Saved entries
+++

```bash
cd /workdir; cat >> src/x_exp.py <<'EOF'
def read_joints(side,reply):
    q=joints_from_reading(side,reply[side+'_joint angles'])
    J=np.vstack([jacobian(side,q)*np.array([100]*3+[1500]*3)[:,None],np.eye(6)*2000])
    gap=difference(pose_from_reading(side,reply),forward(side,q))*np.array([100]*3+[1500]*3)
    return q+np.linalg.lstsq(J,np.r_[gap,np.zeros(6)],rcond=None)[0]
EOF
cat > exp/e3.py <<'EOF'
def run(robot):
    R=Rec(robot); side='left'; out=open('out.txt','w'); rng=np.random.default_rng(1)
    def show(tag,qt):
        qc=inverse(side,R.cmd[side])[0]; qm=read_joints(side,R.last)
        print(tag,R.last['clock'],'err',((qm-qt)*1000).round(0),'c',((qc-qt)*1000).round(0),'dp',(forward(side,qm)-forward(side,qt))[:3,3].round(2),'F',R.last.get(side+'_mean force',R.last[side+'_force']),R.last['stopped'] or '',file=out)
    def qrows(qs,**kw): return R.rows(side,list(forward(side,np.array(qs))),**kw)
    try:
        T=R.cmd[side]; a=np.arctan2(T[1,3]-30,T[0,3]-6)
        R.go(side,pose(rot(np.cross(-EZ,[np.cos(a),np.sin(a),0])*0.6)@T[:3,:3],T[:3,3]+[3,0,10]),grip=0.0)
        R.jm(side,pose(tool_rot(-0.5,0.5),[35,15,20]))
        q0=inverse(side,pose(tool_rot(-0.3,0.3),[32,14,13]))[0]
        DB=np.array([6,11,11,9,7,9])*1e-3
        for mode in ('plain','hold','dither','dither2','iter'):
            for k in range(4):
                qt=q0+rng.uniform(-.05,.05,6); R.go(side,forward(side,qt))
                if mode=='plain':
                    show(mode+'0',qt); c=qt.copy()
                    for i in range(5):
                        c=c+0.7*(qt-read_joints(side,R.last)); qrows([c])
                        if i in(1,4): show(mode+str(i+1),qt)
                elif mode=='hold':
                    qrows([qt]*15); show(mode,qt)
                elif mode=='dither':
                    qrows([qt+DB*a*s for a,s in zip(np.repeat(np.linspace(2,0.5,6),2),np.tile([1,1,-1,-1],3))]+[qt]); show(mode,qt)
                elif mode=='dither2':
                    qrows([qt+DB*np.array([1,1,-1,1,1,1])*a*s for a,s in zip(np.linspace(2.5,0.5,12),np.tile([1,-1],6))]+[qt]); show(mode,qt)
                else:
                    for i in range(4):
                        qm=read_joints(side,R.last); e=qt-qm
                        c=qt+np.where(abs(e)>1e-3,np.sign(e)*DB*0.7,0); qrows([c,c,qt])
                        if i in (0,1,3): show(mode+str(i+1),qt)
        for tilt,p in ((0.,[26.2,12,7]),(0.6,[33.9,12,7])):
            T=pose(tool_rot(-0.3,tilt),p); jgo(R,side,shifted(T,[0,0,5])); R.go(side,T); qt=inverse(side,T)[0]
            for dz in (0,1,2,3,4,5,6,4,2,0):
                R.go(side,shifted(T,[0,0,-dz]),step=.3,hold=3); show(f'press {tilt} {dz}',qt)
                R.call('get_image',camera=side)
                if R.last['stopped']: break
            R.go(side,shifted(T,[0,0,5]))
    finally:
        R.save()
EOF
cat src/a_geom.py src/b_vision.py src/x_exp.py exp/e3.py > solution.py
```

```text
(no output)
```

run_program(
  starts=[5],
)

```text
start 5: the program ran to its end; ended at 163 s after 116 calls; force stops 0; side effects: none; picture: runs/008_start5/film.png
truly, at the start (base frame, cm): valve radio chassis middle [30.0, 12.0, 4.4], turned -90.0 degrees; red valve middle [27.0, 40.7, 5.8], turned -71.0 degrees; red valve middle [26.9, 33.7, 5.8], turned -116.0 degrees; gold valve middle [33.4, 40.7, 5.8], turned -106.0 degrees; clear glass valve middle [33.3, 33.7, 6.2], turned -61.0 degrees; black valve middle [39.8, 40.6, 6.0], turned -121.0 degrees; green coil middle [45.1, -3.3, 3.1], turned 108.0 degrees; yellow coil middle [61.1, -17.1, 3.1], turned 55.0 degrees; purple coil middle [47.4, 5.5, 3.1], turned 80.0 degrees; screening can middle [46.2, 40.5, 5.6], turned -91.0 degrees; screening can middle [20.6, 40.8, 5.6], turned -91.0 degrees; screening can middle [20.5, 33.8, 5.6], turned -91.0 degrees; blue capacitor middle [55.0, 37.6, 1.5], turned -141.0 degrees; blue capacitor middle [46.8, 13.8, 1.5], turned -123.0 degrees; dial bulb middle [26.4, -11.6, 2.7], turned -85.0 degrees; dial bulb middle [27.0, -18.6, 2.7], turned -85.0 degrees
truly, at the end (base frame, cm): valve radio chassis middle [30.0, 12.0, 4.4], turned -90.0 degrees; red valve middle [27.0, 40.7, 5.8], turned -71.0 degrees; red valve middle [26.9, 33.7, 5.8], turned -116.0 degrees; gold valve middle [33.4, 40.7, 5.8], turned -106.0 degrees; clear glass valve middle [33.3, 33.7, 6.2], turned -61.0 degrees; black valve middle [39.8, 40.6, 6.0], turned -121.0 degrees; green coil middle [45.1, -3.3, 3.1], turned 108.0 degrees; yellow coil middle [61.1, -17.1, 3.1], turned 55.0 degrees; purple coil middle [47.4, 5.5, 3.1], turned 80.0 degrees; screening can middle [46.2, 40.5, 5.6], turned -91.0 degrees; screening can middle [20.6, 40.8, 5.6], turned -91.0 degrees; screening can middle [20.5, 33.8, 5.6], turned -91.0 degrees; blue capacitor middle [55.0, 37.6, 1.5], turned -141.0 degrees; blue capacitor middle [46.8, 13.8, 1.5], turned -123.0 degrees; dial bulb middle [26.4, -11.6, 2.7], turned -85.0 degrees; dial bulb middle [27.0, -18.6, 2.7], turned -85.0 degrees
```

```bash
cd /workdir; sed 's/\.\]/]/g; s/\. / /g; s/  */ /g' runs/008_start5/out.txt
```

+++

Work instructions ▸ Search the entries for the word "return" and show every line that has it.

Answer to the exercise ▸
    return q+np.linalg.lstsq(J,np.r_[gap,np.zeros(6)],rcond=None)[0]
    def qrows(qs,**kw): return R.rows(side,list(forward(side,np.array(qs))),**kw)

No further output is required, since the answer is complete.